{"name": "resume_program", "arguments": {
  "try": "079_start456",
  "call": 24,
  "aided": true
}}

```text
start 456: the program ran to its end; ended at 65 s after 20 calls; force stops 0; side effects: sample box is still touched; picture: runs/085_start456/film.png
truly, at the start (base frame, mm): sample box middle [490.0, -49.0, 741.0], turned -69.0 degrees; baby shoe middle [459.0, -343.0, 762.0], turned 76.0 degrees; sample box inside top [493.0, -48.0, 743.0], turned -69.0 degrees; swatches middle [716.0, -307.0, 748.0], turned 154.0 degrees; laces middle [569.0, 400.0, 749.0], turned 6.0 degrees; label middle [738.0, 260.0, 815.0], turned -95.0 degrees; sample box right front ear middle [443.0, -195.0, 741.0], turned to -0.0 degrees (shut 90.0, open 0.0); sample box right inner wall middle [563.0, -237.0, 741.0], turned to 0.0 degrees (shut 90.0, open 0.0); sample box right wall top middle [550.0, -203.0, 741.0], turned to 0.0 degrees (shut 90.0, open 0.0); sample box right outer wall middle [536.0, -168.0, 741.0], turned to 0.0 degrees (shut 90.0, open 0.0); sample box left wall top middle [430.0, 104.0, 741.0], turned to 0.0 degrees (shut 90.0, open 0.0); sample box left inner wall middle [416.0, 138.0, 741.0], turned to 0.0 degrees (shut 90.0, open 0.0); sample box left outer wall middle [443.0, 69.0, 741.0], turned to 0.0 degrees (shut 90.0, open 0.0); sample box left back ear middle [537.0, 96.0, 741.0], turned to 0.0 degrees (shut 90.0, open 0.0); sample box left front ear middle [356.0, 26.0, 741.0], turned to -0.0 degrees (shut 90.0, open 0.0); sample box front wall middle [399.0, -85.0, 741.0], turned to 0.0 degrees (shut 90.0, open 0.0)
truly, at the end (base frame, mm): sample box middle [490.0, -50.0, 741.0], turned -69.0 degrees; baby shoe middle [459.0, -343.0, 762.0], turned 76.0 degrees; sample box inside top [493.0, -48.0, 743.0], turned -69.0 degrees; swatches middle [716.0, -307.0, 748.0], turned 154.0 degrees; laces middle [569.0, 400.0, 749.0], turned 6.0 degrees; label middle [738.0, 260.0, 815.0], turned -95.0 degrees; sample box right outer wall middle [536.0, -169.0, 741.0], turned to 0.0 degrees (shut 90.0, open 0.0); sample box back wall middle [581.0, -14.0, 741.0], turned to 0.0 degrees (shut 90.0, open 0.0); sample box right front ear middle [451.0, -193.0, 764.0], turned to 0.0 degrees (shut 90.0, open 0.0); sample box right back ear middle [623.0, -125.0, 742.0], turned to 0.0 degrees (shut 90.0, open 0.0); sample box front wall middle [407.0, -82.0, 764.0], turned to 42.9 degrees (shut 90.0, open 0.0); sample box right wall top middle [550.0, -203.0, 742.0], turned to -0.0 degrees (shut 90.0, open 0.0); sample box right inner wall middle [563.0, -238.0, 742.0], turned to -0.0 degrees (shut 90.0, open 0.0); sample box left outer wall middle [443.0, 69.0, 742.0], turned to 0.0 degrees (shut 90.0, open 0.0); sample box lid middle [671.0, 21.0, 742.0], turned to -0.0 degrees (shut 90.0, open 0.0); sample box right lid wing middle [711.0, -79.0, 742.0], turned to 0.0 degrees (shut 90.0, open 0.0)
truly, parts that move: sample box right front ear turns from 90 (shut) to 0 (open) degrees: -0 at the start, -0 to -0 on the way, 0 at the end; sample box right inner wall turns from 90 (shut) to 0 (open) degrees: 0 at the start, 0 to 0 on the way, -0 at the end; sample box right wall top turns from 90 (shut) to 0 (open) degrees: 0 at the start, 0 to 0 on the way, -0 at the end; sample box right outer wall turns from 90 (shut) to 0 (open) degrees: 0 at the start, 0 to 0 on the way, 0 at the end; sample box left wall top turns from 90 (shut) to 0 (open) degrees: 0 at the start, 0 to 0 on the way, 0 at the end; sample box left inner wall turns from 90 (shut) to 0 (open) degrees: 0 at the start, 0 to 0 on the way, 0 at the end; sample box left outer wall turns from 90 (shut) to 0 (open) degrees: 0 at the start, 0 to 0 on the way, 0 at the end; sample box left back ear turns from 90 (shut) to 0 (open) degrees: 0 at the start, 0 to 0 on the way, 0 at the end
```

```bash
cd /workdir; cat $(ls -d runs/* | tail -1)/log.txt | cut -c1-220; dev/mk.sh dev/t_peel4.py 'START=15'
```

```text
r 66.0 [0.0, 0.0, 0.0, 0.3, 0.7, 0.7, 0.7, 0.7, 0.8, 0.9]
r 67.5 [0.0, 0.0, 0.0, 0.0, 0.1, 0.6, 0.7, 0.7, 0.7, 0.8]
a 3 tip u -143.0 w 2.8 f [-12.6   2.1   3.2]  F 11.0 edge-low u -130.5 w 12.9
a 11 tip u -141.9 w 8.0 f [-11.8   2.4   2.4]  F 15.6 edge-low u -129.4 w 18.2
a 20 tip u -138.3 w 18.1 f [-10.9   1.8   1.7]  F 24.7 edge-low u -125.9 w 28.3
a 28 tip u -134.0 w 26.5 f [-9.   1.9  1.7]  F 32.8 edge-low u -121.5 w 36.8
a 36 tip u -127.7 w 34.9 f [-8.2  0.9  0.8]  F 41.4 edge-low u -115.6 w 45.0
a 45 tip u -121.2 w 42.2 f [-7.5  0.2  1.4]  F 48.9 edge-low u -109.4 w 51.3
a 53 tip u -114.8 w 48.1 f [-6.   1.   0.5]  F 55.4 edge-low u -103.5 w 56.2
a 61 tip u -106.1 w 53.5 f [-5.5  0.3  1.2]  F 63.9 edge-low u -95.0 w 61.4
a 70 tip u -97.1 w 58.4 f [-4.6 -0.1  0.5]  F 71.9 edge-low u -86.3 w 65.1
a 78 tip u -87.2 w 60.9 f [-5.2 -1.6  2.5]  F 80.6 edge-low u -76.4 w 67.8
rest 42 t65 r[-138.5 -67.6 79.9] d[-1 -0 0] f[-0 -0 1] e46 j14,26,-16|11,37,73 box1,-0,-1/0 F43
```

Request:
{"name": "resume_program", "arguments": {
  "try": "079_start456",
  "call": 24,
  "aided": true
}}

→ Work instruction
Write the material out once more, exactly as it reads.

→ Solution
{"name": "resume_program", "arguments": {
  "try": "079_start456",
  "call": 24,
  "aided": true
}}

```text
start 456: the program ran to its end; ended at 65 s after 20 calls; force stops 0; side effects: sample box is still touched; picture: runs/085_start456/film.png
truly, at the start (base frame, mm): sample box middle [490.0, -49.0, 741.0], turned -69.0 degrees; baby shoe middle [459.0, -343.0, 762.0], turned 76.0 degrees; sample box inside top [493.0, -48.0, 743.0], turned -69.0 degrees; swatches middle [716.0, -307.0, 748.0], turned 154.0 degrees; laces middle [569.0, 400.0, 749.0], turned 6.0 degrees; label middle [738.0, 260.0, 815.0], turned -95.0 degrees; sample box right front ear middle [443.0, -195.0, 741.0], turned to -0.0 degrees (shut 90.0, open 0.0); sample box right inner wall middle [563.0, -237.0, 741.0], turned to 0.0 degrees (shut 90.0, open 0.0); sample box right wall top middle [550.0, -203.0, 741.0], turned to 0.0 degrees (shut 90.0, open 0.0); sample box right outer wall middle [536.0, -168.0, 741.0], turned to 0.0 degrees (shut 90.0, open 0.0); sample box left wall top middle [430.0, 104.0, 741.0], turned to 0.0 degrees (shut 90.0, open 0.0); sample box left inner wall middle [416.0, 138.0, 741.0], turned to 0.0 degrees (shut 90.0, open 0.0); sample box left outer wall middle [443.0, 69.0, 741.0], turned to 0.0 degrees (shut 90.0, open 0.0); sample box left back ear middle [537.0, 96.0, 741.0], turned to 0.0 degrees (shut 90.0, open 0.0); sample box left front ear middle [356.0, 26.0, 741.0], turned to -0.0 degrees (shut 90.0, open 0.0); sample box front wall middle [399.0, -85.0, 741.0], turned to 0.0 degrees (shut 90.0, open 0.0)
truly, at the end (base frame, mm): sample box middle [490.0, -50.0, 741.0], turned -69.0 degrees; baby shoe middle [459.0, -343.0, 762.0], turned 76.0 degrees; sample box inside top [493.0, -48.0, 743.0], turned -69.0 degrees; swatches middle [716.0, -307.0, 748.0], turned 154.0 degrees; laces middle [569.0, 400.0, 749.0], turned 6.0 degrees; label middle [738.0, 260.0, 815.0], turned -95.0 degrees; sample box right outer wall middle [536.0, -169.0, 741.0], turned to 0.0 degrees (shut 90.0, open 0.0); sample box back wall middle [581.0, -14.0, 741.0], turned to 0.0 degrees (shut 90.0, open 0.0); sample box right front ear middle [451.0, -193.0, 764.0], turned to 0.0 degrees (shut 90.0, open 0.0); sample box right back ear middle [623.0, -125.0, 742.0], turned to 0.0 degrees (shut 90.0, open 0.0); sample box front wall middle [407.0, -82.0, 764.0], turned to 42.9 degrees (shut 90.0, open 0.0); sample box right wall top middle [550.0, -203.0, 742.0], turned to -0.0 degrees (shut 90.0, open 0.0); sample box right inner wall middle [563.0, -238.0, 742.0], turned to -0.0 degrees (shut 90.0, open 0.0); sample box left outer wall middle [443.0, 69.0, 742.0], turned to 0.0 degrees (shut 90.0, open 0.0); sample box lid middle [671.0, 21.0, 742.0], turned to -0.0 degrees (shut 90.0, open 0.0); sample box right lid wing middle [711.0, -79.0, 742.0], turned to 0.0 degrees (shut 90.0, open 0.0)
truly, parts that move: sample box right front ear turns from 90 (shut) to 0 (open) degrees: -0 at the start, -0 to -0 on the way, 0 at the end; sample box right inner wall turns from 90 (shut) to 0 (open) degrees: 0 at the start, 0 to 0 on the way, -0 at the end; sample box right wall top turns from 90 (shut) to 0 (open) degrees: 0 at the start, 0 to 0 on the way, -0 at the end; sample box right outer wall turns from 90 (shut) to 0 (open) degrees: 0 at the start, 0 to 0 on the way, 0 at the end; sample box left wall top turns from 90 (shut) to 0 (open) degrees: 0 at the start, 0 to 0 on the way, 0 at the end; sample box left inner wall turns from 90 (shut) to 0 (open) degrees: 0 at the start, 0 to 0 on the way, 0 at the end; sample box left outer wall turns from 90 (shut) to 0 (open) degrees: 0 at the start, 0 to 0 on the way, 0 at the end; sample box left back ear turns from 90 (shut) to 0 (open) degrees: 0 at the start, 0 to 0 on the way, 0 at the end
```

```bash
cd /workdir; cat $(ls -d runs/* | tail -1)/log.txt | cut -c1-220; dev/mk.sh dev/t_peel4.py 'START=15'
```

```text
r 66.0 [0.0, 0.0, 0.0, 0.3, 0.7, 0.7, 0.7, 0.7, 0.8, 0.9]
r 67.5 [0.0, 0.0, 0.0, 0.0, 0.1, 0.6, 0.7, 0.7, 0.7, 0.8]
a 3 tip u -143.0 w 2.8 f [-12.6   2.1   3.2]  F 11.0 edge-low u -130.5 w 12.9
a 11 tip u -141.9 w 8.0 f [-11.8   2.4   2.4]  F 15.6 edge-low u -129.4 w 18.2
a 20 tip u -138.3 w 18.1 f [-10.9   1.8   1.7]  F 24.7 edge-low u -125.9 w 28.3
a 28 tip u -134.0 w 26.5 f [-9.   1.9  1.7]  F 32.8 edge-low u -121.5 w 36.8
a 36 tip u -127.7 w 34.9 f [-8.2  0.9  0.8]  F 41.4 edge-low u -115.6 w 45.0
a 45 tip u -121.2 w 42.2 f [-7.5  0.2  1.4]  F 48.9 edge-low u -109.4 w 51.3
a 53 tip u -114.8 w 48.1 f [-6.   1.   0.5]  F 55.4 edge-low u -103.5 w 56.2
a 61 tip u -106.1 w 53.5 f [-5.5  0.3  1.2]  F 63.9 edge-low u -95.0 w 61.4
a 70 tip u -97.1 w 58.4 f [-4.6 -0.1  0.5]  F 71.9 edge-low u -86.3 w 65.1
a 78 tip u -87.2 w 60.9 f [-5.2 -1.6  2.5]  F 80.6 edge-low u -76.4 w 67.8
rest 42 t65 r[-138.5 -67.6 79.9] d[-1 -0 0] f[-0 -0 1] e46 j14,26,-16|11,37,73 box1,-0,-1/0 F43
```

Request:
{"name": "resume_program", "arguments": {
  "try": "079_start456",
  "call": 24,
  "aided": true
}}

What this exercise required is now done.